PURPOSE: To investigate the effectiveness of a program designed to increase the comprehension of sarcastic remarks in conversation


POPULATION: Autism Spectrum Disorders


MODALITY TARGETED: comprehension


ELEMENTS OF PROSODY USED AS INTERVENTION: overall intonation (specific elements of intonation were not identified)




DOSAGE: 30 min per session, 2 to 3 times a week for a total of 11-12 sessions.


ADMINISTRATOR: “therapist” or parent (during Phase II)

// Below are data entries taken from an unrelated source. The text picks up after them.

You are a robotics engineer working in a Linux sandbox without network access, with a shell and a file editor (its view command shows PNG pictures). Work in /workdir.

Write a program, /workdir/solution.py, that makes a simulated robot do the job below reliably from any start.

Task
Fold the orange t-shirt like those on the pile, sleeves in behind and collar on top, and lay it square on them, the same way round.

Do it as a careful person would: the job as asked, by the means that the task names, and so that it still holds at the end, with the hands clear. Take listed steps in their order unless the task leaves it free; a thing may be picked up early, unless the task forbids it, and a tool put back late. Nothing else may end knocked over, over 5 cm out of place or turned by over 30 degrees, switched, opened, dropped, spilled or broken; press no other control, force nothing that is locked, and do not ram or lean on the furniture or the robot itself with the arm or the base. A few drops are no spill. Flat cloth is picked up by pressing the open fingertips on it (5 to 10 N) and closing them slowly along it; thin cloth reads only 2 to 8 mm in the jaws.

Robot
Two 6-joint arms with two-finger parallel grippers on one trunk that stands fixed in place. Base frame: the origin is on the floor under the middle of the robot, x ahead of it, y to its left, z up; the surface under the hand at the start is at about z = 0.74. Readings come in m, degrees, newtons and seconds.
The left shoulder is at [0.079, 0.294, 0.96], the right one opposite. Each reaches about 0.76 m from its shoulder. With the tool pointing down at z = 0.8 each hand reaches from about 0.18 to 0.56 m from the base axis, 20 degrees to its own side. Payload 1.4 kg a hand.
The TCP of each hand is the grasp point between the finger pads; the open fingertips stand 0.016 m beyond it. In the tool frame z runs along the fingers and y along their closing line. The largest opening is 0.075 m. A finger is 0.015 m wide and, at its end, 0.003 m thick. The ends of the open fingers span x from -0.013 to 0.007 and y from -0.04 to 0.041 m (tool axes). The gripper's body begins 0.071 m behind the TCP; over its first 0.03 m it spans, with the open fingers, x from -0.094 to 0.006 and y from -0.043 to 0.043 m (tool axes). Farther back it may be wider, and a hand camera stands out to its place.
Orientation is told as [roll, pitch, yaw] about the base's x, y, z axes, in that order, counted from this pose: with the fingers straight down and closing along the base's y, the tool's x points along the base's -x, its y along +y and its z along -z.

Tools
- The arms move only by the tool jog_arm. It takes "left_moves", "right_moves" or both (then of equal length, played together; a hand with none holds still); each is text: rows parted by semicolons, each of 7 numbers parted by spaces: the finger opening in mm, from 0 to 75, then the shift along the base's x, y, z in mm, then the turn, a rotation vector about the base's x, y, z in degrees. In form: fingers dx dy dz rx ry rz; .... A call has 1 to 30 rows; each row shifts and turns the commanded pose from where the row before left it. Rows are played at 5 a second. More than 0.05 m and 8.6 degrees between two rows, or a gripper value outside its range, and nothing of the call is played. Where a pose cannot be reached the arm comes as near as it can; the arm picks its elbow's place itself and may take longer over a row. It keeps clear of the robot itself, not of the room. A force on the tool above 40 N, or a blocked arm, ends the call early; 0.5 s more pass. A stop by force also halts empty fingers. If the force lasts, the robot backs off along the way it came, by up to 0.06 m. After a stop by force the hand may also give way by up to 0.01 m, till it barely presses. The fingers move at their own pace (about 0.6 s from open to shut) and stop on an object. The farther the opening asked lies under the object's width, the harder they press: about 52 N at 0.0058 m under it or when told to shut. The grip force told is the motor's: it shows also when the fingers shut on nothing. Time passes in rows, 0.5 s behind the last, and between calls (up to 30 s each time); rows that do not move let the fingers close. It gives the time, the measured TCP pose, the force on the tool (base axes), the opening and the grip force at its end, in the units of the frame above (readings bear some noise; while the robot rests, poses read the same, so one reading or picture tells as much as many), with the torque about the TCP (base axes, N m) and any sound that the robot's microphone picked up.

  • Intervention progressed from contrived activities to conversation. It included generalization to untrained stimuli and contexts.


  • Treatment, for the most part, occurred in the home, although generalization activities could occur in the community


  • Treatment sessions lasted about 30 minutes. Pre-and Post – intervention sessions lasted about an hour.


PHASE 1—Rules and Videos


  • The clinician (C) provided

– rules

– models

– examples

– leading questions

– feedback (praise for correct responses; leading questions for incorrect responses)

– exaggerated cues (intense intonation and facial cues)

– brief videos of sarcastic remarks in context


  • C asked questions after the viewing of the videos focusing on cues P might use to determine if the comment was sarcastic and to provide P with a repertoire of questions to ask himself when determining if a comment was sarcastic or sincere.


  • C gradually faded the exaggerated intonation and facial cues.


  • Criterion = 80% for 3 sessions (2 Ps achieved criterion in 3 session; 1 P achieved criterion in 1 session.)


  • The investigators noted that it was not clear that this phase was essential due to the high rate of achieving criterion.


PHASE II – In Vivo Training


  • Each session involved 10 – 12 trials


  • At the beginning of each session, C stated the rule and directed P to restate it.


  • C produced sarcastic comments during conversation.


  • If P responded appropriately to the sarcasm, C praised him. If he was incorrect, C asked leading questions as in Phase I.


  • P’s intonation and facial expression were exaggerated in the first session, faded in the second session, and eliminated in the third session.


  • In each session, one -half the sarcastic stimuli were novel sentences and one-half had been used previously.


  • Intervention was administered in the home, in a park (for generalization), or in a coffeehouse (for generalization).


  • Administrators during this phase were therapists and parents/nannies. Parents and nannies were reported to be trained by the therapists.


  • Criterion = 80% for 3 sessions (2 Ps achieved criterion in 3 session; 1 P achieved criterion in 1 session.)